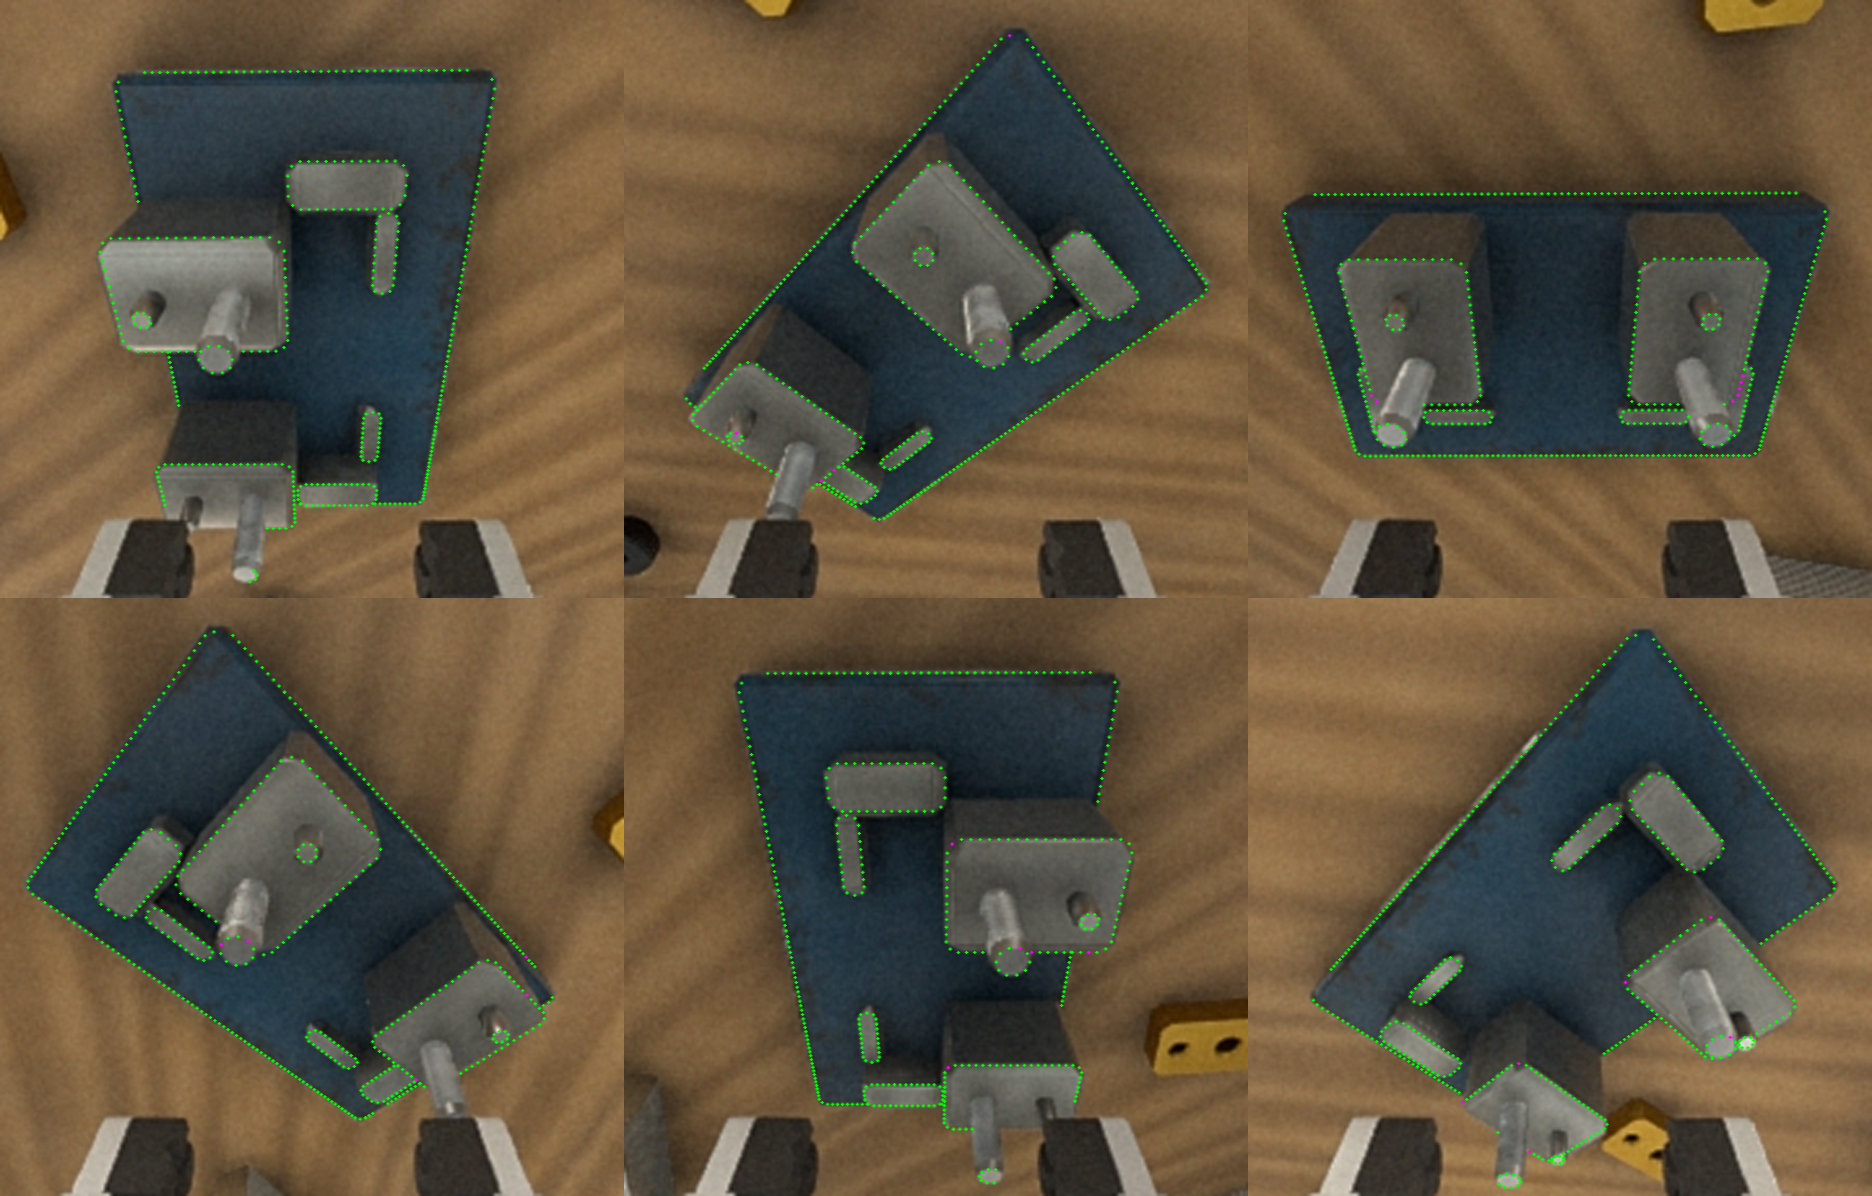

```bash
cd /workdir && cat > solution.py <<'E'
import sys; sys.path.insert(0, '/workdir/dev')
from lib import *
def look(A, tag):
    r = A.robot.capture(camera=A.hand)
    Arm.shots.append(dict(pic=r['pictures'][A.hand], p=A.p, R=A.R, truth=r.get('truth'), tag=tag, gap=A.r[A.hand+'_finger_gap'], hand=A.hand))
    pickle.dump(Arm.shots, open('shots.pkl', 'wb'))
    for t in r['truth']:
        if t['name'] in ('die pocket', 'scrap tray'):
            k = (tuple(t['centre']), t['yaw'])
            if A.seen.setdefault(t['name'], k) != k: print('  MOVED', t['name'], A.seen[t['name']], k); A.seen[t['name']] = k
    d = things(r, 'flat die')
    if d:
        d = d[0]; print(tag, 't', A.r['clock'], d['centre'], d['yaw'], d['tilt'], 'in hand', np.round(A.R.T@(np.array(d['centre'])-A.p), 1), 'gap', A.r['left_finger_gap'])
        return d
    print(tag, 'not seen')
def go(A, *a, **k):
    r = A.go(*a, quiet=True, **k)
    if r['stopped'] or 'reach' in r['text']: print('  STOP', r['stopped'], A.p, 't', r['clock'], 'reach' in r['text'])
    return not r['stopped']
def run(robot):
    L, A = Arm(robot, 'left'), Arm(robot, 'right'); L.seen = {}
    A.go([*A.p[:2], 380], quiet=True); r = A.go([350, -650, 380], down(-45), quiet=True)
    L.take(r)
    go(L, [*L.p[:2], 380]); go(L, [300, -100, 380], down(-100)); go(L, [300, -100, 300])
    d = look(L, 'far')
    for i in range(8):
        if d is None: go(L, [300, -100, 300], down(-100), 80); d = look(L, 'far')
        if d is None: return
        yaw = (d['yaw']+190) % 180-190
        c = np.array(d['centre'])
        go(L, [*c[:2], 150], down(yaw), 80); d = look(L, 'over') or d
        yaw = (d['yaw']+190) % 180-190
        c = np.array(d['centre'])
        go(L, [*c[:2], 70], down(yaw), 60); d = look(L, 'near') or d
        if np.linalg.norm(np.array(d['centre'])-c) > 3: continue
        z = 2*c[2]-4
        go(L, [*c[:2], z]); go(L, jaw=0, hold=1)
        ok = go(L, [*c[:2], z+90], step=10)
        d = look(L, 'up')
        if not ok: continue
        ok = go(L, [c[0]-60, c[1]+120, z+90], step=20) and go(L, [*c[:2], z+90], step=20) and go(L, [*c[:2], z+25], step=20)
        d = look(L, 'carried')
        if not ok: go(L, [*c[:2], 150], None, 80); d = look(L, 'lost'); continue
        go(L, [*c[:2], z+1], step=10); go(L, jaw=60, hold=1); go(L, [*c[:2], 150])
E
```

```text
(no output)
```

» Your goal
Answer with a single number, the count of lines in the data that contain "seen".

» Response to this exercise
3